Keep in mind, all these are P boosters, and most feeds already have too much. All it's good for, is lowering your base, then putting the P back. Though your base feed many vary.

That last product has organic elements. In something like DWC, I would avoid that.
 

Ttystikk

Well-known member
Veteran
The bud explosion looks like a guessing game from the past. It's MPK with a lot of K added, then Mg because of the pressure from that excess K. An element that consistently does nothing. It's needed, but not at high levels, and boosting it serves no purpose, as it just needs to be right. Boosting it beyond that, just has negative effects. We are not growing flowers of that type.

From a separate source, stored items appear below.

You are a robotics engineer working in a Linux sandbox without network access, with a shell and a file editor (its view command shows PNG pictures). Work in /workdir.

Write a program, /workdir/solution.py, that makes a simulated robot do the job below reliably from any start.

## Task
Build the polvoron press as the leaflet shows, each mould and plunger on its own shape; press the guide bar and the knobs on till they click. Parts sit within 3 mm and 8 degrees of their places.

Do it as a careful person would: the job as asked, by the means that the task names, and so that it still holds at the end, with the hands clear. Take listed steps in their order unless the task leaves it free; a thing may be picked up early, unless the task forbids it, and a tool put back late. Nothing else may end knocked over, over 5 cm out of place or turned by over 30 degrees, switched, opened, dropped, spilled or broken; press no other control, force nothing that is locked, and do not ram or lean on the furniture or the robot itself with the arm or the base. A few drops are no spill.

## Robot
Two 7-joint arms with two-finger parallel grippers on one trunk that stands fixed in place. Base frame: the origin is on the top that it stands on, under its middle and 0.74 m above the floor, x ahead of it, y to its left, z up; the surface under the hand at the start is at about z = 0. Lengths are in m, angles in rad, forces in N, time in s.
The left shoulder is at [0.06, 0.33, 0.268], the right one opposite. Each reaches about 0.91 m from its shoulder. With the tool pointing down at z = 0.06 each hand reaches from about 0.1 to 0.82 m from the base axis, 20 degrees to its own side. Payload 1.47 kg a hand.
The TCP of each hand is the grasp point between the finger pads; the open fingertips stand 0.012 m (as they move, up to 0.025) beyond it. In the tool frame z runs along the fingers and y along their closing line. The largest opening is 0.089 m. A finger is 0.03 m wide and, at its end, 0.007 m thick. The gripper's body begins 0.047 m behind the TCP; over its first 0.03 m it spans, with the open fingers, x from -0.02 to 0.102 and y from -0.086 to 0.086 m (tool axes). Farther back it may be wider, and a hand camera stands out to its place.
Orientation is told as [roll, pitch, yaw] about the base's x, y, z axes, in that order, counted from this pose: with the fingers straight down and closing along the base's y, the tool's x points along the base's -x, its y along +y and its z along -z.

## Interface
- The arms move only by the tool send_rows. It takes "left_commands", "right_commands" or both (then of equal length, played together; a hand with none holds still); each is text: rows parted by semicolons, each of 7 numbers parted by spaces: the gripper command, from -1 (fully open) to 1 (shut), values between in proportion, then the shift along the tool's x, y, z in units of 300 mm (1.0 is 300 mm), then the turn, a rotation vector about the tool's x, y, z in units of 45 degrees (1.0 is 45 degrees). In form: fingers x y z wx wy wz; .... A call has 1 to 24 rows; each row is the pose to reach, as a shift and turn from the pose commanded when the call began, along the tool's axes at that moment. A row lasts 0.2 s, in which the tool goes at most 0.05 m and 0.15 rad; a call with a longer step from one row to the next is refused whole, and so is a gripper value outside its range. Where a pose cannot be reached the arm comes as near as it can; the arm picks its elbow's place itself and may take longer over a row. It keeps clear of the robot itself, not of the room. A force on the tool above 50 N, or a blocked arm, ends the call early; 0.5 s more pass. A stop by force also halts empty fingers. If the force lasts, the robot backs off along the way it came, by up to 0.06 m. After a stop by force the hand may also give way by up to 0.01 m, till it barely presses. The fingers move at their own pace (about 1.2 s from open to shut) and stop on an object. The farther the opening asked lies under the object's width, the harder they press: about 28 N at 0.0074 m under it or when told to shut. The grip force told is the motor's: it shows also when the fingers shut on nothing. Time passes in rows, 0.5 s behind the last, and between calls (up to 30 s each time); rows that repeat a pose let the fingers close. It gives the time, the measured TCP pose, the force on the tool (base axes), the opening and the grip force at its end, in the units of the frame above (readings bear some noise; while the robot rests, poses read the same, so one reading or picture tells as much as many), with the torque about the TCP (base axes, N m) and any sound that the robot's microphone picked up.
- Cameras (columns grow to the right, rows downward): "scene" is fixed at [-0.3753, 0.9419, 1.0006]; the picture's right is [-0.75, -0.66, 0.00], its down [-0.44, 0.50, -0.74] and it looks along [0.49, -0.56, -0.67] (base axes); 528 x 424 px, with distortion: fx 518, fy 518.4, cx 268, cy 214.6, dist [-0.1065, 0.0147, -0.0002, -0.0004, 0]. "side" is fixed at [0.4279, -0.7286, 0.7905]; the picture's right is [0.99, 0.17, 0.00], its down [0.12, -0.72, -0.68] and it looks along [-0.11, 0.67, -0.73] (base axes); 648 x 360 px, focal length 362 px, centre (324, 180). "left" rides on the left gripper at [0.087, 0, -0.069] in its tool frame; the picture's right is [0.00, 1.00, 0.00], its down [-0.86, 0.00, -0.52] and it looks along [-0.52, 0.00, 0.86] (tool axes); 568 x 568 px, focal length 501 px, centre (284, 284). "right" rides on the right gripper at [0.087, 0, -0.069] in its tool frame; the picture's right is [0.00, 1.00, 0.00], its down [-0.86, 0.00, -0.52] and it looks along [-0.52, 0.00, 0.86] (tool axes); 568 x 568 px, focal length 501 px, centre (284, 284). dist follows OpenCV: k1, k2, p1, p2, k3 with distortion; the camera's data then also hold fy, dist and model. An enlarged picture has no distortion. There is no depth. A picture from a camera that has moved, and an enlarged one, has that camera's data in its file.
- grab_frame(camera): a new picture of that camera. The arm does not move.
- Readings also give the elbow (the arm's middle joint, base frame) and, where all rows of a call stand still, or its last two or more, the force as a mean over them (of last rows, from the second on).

The third product pictured is also MKP based. It seems, as an additive used at a time you want to lower N, to be ineffective. Like the first product, the stuff added to the MKP isn't useful.

Product number 2, is the MKP without anybody messing about with it. It should be the cheapest option, by a long way. If it's not, you are paying for packaging. Elementally the P and K are about equal.

Keep in mind, all these are P boosters, and most feeds already have too much. All it's good for, is lowering your base, then putting the P back. Though your base feed many vary.

That last product has organic elements. In something like DWC, I would avoid that.
Many years ago I bought a 25# bag of MKP. It turned out to be a lifetime supply because I still have the vast majority of it!
 

Ca++

Well-known member
25kg makes about 100L of PK (with 13P like Canna) but probably costs the same as 3.
The pricing of small packs, or stock solutions, is a bit steep when you can buy bulk. As you say, you think you ordered a couple of bottles, judging by the price. Then a tanker turns up.

I paid about a tenner to make 3 bottles of K. They are 18 each to buy.

With MKP and Potassium Citrate on the shelf, you can make any PK ratio you are every likely to see. While retaining the flexibility to boost P and K differently.
 

Ca++

Well-known member
You don't have to buy 25kg. A bottle of PK might have 250g in it, and 250g or a Kg costs less than a bottle. Have a think about it if you ever run out. It's cheaper and fits through the letter box. With a less obvious supplier than bobs hydro as a return address.
 

dogzter

Drapetomaniac
Damn I buy a 25# bag of Jacks pro 20-20-20 for like $75 and that lasts about a hear and a half.
I don't add anything else except tap water and sunshinemix #4.
Use at a rate of 3-3-3 every watering u til the last two weeks of ripening then just water.